September 20th Class Chapter 1-2 Test Review

Welcome back to Professor Baker's Math Class! In our September 20th session, we conducted a thorough review for the upcoming Chapter 1 & 2 Test. This session is crucial as it bridges the gap between understanding function definitions and mastering the concept of limits.

Below you will find the blank review sheet to practice on your own, along with the detailed class notes showing the step-by-step solutions.

Download the Class Materials:

• Chapter 1 - 2 Blank Review (PDF)
• Class Notes & Solutions (PDF)

Key Concepts Covered

Here is a breakdown of the essential topics we discussed in class, which will be vital for the test:

1. The Rule of Four

We started by looking at functions through four distinct lenses: Verbal, Numerical, Graphical, and Algebraic. In Problem 1, we examined the function $f(x) = x^2 + 2x - 4$.

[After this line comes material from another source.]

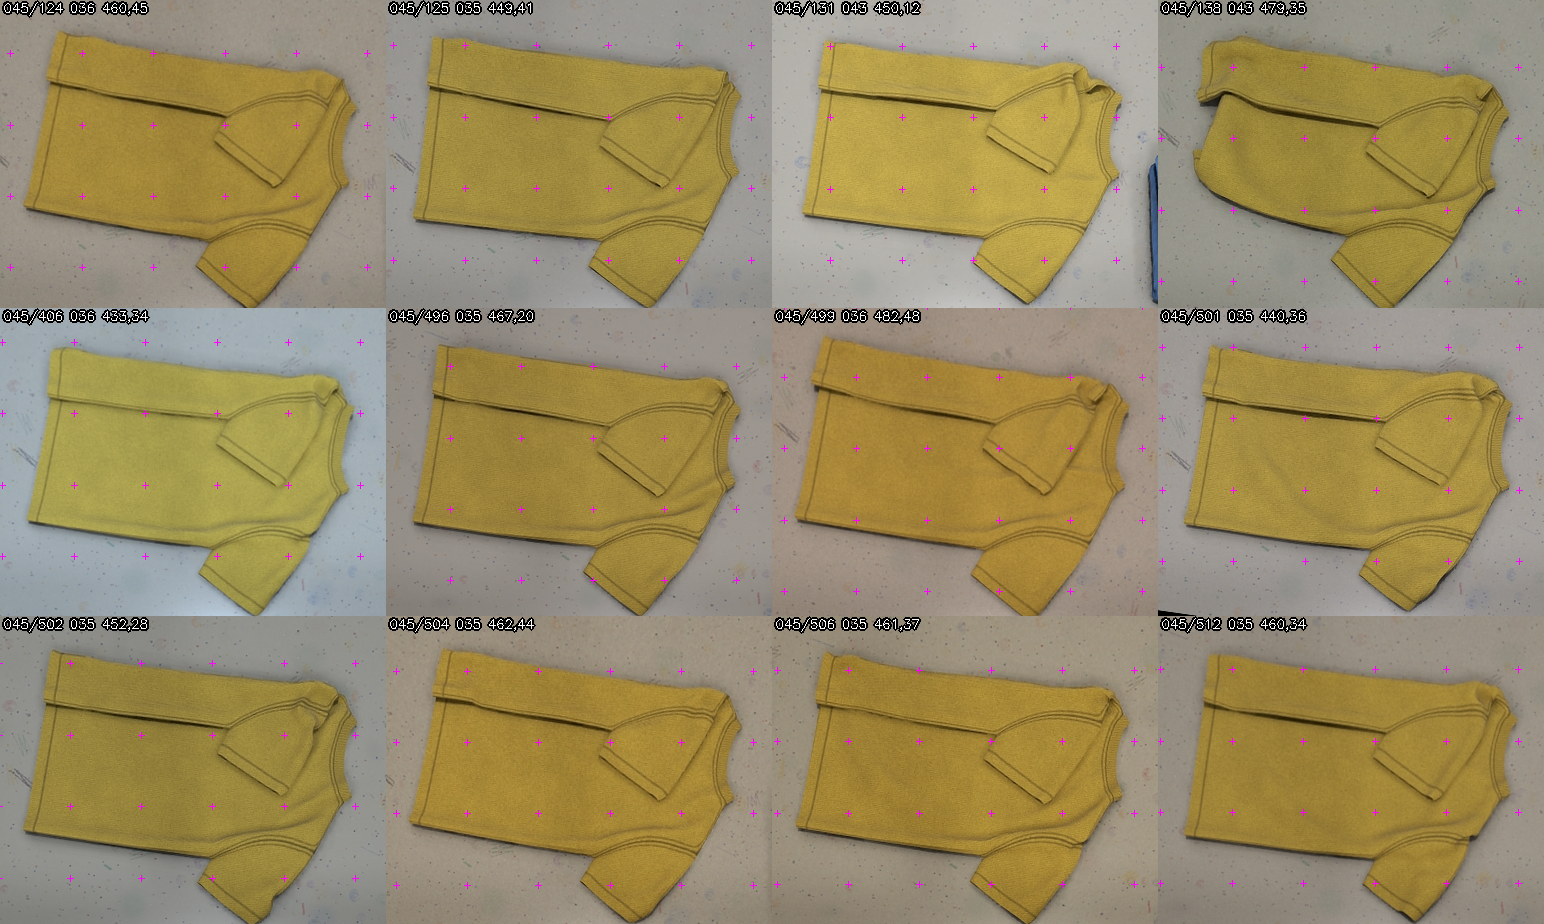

Class Note: We discussed how this specific parabola could model the path of a diver. Being able to translate between a table of values, a graph, and an equation is a fundamental skill for calculus.

2. Graphical Limits & Continuity

We practiced evaluating limits simply by looking at a graph. Remember the Golden Rule of limits:

$$ \lim_{x \to c^-} f(x) \neq \lim_{x \to c^+} f(x) \implies \lim_{x \to c} f(x) \text{ Does Not Exist (DNE)} $$

We also reviewed how to sketch graphs based on continuity descriptions, specifically distinguishing between a Removable Discontinuity (a hole) and a Jump Discontinuity (a break in the graph).

3. Algebraic Limits & Common Pitfalls

When direct substitution results in an indeterminate form like $\frac{0}{0}$, we must use algebra to find the solution. We practiced two main techniques:

• Factoring: In Problem 6, we solved $\lim_{t \to 4} \frac{t^2-2t-8}{t-4}$ by factoring the numerator to cancel out the $(t-4)$ term, revealing the limit is 6.
• Expanding: In Problem 7, we tackled $\lim_{h \to 0} \frac{(h-3)^2-9}{h}$.

⚠️ Algebra Warning: As noted in the slides, be careful when expanding binomials! A common mistake is to think $(h-3)^2 = h^2 - 9$. This is incorrect.
The correct expansion is $(h-3)(h-3) = h^2 - 6h + 9$.

4. Limits at Infinity

Finally, we looked at the end behavior of functions. For rational functions like the one in Problem 10:

$$ \lim_{t \to -\infty} \frac{3t^2+t}{t^3-4t+1} $$

Since the degree of the denominator ($t^3$) is greater than the degree of the numerator ($t^2$), the function settles toward 0 as $t$ gets incredibly large (or small).

Review the attached notes carefully, pay attention to your algebra, and good luck studying! You've got this!